The link between the FJSS and Samuel Whitbread Academy came from a book they had produced on West Lothian’s links to the British slave trade being dedicated to Samuel Whitbread II by their Chairman, Sir Geoffrey Palmer.

Sir Geoffrey Palmer started his talk, explaining his own link to the Whitbread breweries, through his scientific studies of cereal grains. Our school is named after the brewery owner, JP, MP, and prominent abolitionist, Samuel Whitbread. His son Samuel Whitbread II took on this mantle and extended the significant role the family played in ending the British slave trade in 1807. Sir Geoffrey highlighted the key role played by Samuel Whitbread II as a young MP to defeat Henry Dundas’ (then Secretary of State) attempts to prevent the profitable slave trade from being abolished. Dundas had the word ‘gradual’ inserted into the Abolition Bill, this delayed the end of slavery by 15 years. This in turn, led to the enslavement of a further 630,000 Africans before the slave trade was finally abolished. It was Samuel Whitbread II who managed to get the word ‘gradual’ removed, and the slave trade finally abolished. He managed this by pursuing Dundas and having him impeached for misuse of Navy funds, so his influence was removed from discussions of the Abolition Bill because he lost his position and status. The slave trade could finally be stopped. Sir Geoffrey Palmer has campaigned for a plaque explaining this to be placed on the 150-foot-high Melville Monument in St Andrew Square which was built to honour Henry Dundas. Sir Geoffrey believes that information and education are important, and that removing statues like this would be a loss of an educational opportunity, leading to this controversial part of our past being forgotten. He left us with a key quote from Samuel Whitbread II ‘if we are too poor to be robbed, we are not too poor to demand justice’. In other words, everyone should challenge injustice, there is no excuse for allowing it to happen.

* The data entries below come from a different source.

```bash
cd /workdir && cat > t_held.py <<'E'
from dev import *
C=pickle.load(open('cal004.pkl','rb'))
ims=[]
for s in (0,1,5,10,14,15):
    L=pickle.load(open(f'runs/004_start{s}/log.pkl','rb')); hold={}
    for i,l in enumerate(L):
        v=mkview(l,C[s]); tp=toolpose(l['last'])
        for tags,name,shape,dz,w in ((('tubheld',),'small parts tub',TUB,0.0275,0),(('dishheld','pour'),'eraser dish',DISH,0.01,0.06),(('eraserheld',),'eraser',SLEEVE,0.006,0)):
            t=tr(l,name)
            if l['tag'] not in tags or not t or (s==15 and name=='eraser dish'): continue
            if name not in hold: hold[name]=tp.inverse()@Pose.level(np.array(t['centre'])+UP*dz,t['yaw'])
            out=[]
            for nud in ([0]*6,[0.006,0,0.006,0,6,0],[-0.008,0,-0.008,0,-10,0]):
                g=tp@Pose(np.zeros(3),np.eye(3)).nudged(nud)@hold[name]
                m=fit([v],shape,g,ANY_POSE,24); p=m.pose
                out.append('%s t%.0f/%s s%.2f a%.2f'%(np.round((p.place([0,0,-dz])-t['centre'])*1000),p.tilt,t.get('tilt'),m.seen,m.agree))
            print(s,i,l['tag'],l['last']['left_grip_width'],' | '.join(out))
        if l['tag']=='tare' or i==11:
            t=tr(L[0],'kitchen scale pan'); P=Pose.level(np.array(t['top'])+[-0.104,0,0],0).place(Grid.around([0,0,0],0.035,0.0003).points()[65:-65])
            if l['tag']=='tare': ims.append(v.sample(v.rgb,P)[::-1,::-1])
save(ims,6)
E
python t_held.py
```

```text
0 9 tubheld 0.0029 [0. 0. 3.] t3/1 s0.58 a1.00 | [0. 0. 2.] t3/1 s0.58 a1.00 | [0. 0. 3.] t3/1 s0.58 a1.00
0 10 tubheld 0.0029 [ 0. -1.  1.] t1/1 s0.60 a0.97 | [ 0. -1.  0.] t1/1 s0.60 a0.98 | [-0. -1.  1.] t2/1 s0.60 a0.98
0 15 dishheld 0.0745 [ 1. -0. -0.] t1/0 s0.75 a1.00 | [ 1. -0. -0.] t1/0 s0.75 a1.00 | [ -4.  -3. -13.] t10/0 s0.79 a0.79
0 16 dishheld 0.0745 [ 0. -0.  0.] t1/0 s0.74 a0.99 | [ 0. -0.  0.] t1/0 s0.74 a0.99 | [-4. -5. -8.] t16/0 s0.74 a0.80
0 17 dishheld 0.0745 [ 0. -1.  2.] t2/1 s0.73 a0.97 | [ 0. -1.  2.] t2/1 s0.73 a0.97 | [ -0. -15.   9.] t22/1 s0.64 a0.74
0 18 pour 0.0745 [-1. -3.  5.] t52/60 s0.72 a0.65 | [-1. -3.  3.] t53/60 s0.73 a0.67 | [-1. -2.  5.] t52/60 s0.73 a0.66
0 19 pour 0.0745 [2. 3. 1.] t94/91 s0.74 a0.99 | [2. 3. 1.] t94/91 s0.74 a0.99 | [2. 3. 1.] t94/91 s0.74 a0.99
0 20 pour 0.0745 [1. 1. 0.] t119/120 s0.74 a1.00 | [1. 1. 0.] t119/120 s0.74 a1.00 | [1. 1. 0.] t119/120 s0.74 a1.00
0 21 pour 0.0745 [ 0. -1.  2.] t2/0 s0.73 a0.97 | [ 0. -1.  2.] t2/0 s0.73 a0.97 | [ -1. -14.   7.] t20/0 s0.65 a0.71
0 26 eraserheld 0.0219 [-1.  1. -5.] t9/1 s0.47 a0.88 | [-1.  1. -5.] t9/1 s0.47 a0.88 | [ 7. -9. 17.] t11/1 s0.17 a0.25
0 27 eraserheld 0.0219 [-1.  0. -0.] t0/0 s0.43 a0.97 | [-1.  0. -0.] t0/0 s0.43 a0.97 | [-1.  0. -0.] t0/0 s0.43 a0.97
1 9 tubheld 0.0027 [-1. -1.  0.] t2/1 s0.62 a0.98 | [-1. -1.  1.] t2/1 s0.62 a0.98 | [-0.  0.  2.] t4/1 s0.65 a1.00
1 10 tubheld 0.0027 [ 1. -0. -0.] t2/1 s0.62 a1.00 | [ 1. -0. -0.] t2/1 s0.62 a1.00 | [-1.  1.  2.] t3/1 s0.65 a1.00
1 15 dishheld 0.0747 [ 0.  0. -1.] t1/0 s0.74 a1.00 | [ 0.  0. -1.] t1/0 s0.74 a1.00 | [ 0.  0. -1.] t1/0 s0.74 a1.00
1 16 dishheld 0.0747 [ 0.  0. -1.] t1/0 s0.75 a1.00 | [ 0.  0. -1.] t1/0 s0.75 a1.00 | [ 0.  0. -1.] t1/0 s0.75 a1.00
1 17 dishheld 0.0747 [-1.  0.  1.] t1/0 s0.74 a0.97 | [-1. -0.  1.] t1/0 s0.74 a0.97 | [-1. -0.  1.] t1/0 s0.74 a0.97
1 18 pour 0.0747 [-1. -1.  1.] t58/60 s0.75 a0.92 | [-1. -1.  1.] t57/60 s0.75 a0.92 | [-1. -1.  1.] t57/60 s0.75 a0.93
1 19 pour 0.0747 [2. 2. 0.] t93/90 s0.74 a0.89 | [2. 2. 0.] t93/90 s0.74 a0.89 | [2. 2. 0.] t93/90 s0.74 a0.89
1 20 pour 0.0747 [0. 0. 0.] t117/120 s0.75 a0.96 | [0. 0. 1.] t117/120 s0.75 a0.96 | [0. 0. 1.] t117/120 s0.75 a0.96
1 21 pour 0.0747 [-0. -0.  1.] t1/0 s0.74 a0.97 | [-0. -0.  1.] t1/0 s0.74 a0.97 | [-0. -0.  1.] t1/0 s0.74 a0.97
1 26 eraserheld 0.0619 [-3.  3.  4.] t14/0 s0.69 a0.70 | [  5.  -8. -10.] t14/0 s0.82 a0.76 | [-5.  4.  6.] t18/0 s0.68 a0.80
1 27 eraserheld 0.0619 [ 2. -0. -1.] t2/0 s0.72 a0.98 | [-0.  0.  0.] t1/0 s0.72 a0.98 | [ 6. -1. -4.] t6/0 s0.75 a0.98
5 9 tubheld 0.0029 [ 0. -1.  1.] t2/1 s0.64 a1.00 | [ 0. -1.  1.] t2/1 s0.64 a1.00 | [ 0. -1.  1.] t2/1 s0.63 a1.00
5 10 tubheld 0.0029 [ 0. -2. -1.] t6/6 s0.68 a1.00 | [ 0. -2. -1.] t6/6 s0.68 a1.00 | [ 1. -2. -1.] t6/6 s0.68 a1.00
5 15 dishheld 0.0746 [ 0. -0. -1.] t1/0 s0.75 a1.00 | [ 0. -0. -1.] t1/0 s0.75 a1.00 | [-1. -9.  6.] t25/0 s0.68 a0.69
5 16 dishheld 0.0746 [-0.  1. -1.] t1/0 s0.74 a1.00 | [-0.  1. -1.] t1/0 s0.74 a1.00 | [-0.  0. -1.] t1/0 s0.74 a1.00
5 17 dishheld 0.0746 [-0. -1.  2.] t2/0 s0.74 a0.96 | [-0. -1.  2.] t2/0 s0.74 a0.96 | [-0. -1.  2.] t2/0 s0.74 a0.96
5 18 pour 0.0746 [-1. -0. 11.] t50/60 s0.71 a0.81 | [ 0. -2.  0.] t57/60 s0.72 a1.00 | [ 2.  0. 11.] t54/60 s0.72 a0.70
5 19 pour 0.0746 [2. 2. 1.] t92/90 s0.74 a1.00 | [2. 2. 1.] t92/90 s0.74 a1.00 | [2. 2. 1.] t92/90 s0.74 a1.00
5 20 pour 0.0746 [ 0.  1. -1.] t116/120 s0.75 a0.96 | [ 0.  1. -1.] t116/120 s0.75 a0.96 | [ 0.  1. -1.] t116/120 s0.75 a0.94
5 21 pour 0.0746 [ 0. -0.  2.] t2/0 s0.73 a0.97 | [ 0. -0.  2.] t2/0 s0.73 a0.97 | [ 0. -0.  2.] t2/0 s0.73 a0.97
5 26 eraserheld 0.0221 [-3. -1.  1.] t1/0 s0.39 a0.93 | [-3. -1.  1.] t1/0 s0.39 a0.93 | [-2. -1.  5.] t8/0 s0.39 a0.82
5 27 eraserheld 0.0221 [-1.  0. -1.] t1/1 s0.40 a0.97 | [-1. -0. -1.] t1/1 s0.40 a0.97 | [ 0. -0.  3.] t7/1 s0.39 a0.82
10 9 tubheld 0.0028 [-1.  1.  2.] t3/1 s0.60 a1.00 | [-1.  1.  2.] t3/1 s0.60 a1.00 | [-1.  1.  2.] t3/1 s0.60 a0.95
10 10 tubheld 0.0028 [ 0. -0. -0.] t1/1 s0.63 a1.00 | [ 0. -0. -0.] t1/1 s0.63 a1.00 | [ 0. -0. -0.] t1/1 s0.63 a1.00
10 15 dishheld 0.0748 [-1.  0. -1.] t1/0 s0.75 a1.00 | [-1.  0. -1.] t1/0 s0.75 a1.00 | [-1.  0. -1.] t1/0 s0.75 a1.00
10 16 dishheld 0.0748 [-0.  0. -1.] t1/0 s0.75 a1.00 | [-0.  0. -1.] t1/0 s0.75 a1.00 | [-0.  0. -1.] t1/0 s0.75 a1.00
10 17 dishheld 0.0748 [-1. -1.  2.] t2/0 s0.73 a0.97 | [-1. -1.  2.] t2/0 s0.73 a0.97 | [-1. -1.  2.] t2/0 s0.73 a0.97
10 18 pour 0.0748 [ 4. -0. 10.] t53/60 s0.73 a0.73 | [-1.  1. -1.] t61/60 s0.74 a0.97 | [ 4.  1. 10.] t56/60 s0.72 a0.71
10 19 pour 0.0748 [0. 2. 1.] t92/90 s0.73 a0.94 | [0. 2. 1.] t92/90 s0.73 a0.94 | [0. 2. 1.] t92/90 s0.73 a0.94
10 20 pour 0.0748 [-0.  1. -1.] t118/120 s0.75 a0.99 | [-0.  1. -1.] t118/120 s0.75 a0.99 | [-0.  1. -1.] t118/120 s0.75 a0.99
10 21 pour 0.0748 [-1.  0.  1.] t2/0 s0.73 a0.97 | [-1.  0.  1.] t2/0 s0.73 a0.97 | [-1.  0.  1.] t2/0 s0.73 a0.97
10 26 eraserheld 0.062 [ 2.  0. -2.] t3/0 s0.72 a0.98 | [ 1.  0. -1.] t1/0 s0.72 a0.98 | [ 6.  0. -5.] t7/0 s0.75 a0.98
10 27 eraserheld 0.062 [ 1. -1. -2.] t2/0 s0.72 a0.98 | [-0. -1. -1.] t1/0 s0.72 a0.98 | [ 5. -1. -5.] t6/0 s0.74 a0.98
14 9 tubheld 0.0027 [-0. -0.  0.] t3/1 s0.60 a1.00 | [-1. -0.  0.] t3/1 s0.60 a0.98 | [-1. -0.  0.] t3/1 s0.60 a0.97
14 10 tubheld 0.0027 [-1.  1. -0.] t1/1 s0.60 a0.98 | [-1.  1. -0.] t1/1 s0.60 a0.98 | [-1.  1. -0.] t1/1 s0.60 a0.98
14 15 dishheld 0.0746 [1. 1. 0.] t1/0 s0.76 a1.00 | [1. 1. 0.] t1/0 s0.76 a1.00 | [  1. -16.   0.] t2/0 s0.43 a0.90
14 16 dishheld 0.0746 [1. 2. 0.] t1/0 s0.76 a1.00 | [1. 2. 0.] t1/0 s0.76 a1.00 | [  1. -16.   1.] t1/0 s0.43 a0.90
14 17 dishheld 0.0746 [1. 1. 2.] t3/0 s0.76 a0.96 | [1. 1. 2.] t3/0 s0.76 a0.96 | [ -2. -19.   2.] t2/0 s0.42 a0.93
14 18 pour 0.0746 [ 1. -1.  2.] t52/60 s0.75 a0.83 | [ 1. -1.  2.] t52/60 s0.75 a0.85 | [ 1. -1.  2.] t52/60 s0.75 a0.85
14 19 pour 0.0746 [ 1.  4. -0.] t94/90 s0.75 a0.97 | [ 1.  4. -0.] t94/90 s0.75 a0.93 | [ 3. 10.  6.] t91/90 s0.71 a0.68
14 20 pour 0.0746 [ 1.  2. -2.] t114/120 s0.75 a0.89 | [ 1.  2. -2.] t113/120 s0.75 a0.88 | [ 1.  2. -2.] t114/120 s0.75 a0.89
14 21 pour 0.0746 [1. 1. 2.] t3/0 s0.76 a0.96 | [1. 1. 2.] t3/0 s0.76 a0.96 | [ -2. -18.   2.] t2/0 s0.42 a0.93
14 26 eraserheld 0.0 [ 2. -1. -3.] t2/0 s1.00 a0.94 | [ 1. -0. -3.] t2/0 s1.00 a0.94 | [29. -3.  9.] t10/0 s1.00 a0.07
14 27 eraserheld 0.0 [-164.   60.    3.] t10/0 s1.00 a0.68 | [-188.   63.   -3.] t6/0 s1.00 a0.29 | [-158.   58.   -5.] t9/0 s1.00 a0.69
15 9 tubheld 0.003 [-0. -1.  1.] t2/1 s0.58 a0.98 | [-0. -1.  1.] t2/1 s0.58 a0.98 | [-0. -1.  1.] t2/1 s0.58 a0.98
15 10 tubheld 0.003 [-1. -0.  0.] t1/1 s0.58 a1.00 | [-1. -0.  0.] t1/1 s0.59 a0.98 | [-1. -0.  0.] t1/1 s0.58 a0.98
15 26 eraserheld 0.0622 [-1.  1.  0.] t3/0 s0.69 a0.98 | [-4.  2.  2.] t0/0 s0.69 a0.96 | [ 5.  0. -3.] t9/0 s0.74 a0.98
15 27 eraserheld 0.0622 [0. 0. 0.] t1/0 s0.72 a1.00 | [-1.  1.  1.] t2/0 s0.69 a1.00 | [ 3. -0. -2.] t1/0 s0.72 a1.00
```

A number of SWA students were given the opportunity to ask Sir Geoffrey Palmer questions, the students devised their own questions, from asking about his personal reasons for involvement, the impact of the BLM movement on his work, and his understanding of racism and relevance in the 21st century.

This talk was the start of a link between SWA and the FJSS. Future collaborations on projects linked to equality and diversity are planned that will involve students and staff of SWA and the FJSS. This event has also led to the establishment of working links with other schools in the local area, but also schools in West Lothian.